長期金利が過去最低更新、今後はどうなる?

日銀マイナス金利深掘り警戒再浮上

 6月10日、10年最長期国債利回り(長期金利)<JP10YTN=JBTC>が、約2カ月ぶりに過去最低を更新した。写真は都内で2010年8月撮影(2016年 ロイター/Yuriko Nakao)

[東京 10日 ロイター] - 10年最長期国債利回り(長期金利)<JP10YTN=JBTC>が10日、約2カ月ぶりに過去最低を更新した。欧州連合(EU)からの離脱の是非を問う英国民投票への警戒感や、世界的な景気懸念に加え、日銀がマイナス金利幅を拡大しつつ追加緩和に踏み切るとの観測が市場で再浮上し、金利低下圧力が強まった。

思惑呼ぶMUFG系証券の大量落札

国内銀行最大手の三菱東京UFJ銀行が「国債市場特別参加者(プライマリーディーラー、PD)から離脱する方針が明らかになった翌日の9日、5年国債入札における系列の三菱UFJモルガン・スタンレー証券の落札額に、市場参加者は度肝を抜かれた。
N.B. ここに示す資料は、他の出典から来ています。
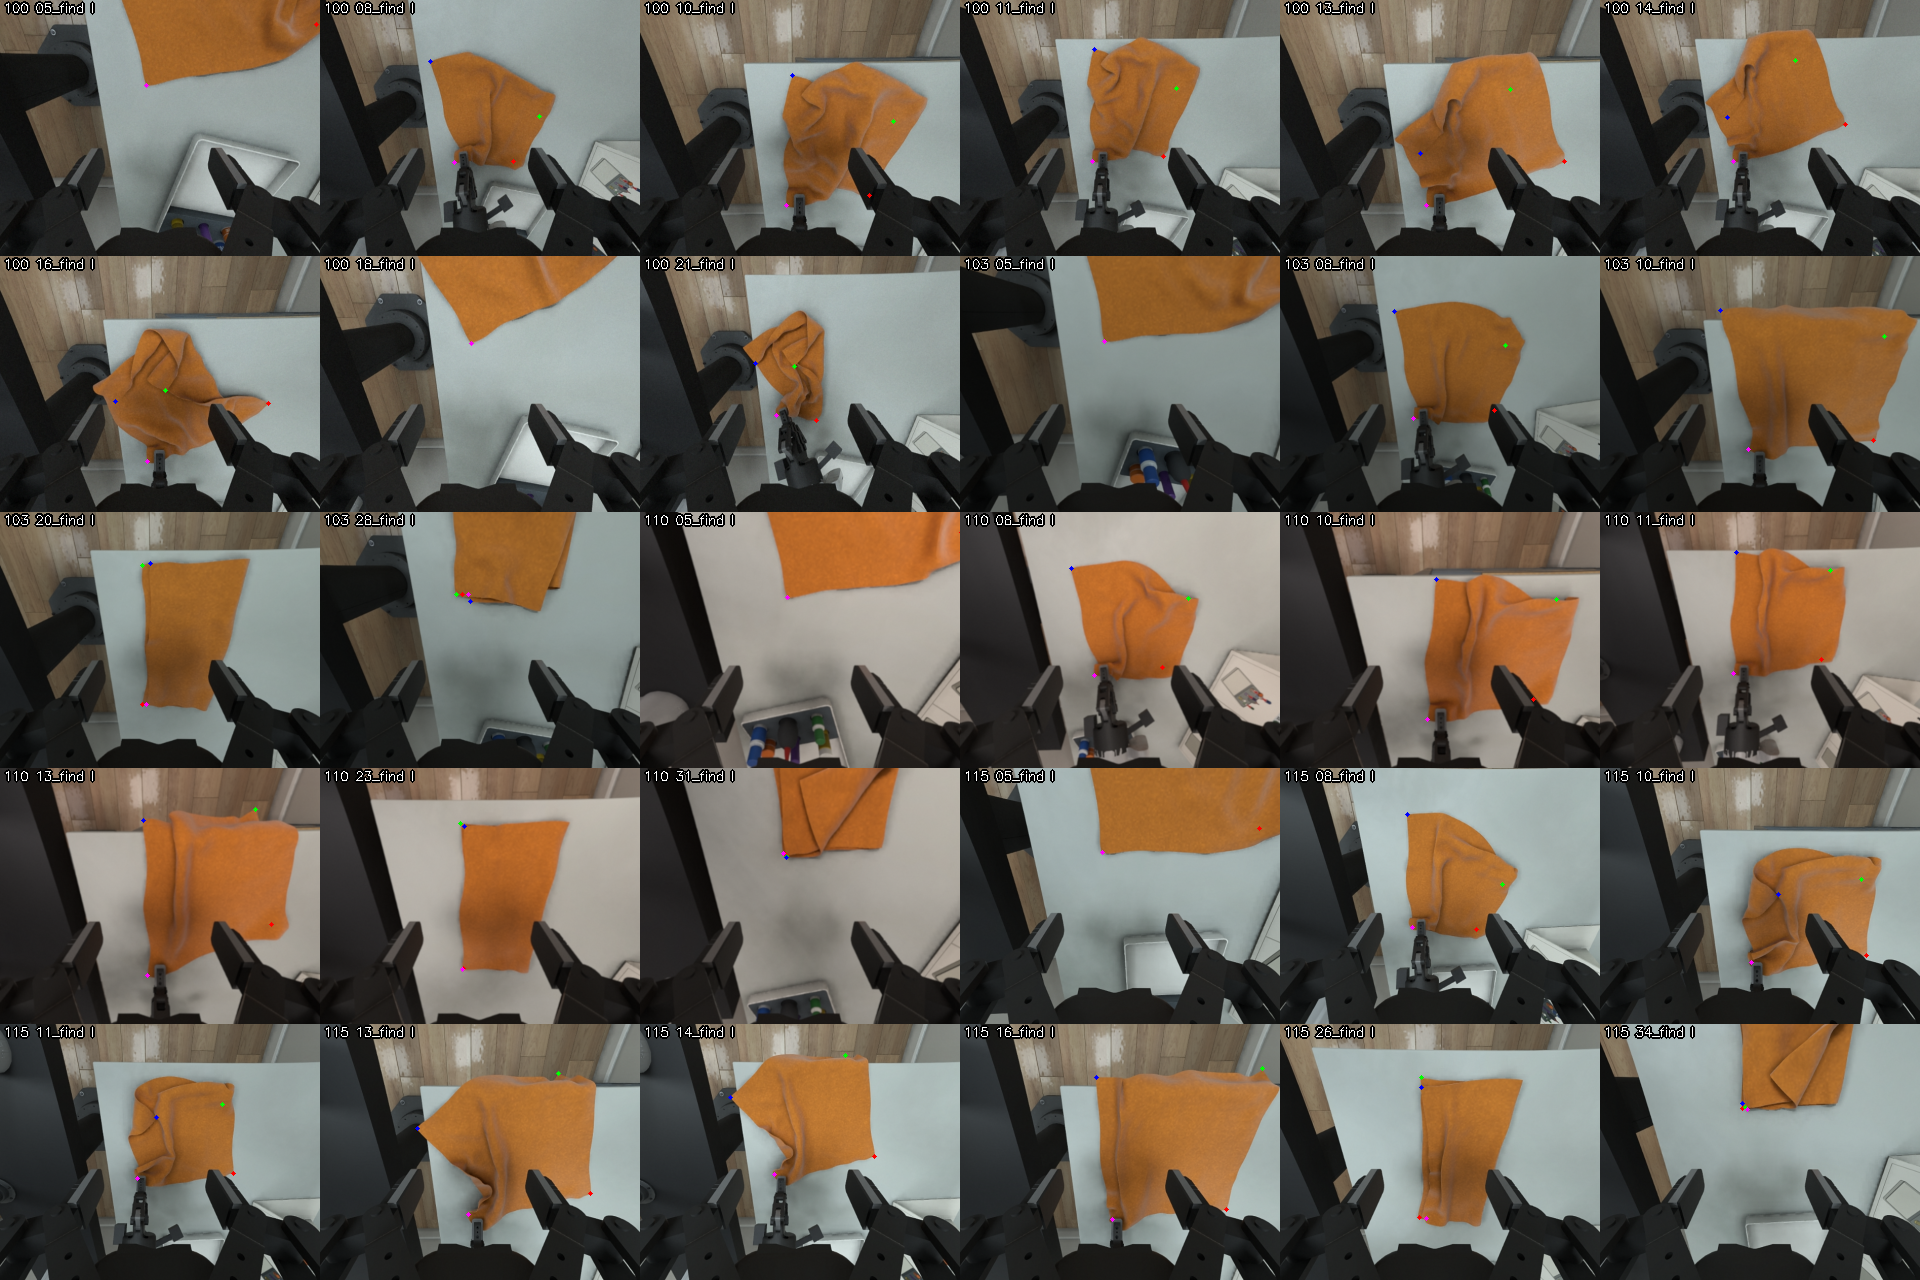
市場筋によると、同証券の落札額は1兆2000億円と、発行予定額(2兆4000億円)の約半分。国債入札において、入札参加者の応札は発行予定額の2分の1に制限されており、三菱UFJMSは単純計算で応札限度額いっぱいの規模を落札した計算だ。

落札利回りは、最高がマイナス0.230%、平均がマイナス0.232%と5年債入札として過去最低を記録した。マイナス金利を積極的に買い進む国内投資家は少ないとみられていたが、「今後、一段と金利が低下するという確信がないと、1.2兆円の金額を落札することは難しい」と、外資系証券の債券関係者は驚きを隠せない。

三菱東京UFJ銀のPD離脱方針が明らかになった8日は、マーケットで日銀のマイナス金利「封印」観測が台頭した。他のメガバンクもPDを辞退するようになれば、国債市場が混乱するリスクが高まる。それを日銀が回避するために、マイナス金利の「深掘り」を当面回避するとの見方だ。

ただ、9日の5年債入札後の動向を見て、今度はマイナス金利の深掘りを含めた日銀追加緩和の思惑が、一転して高まっていった。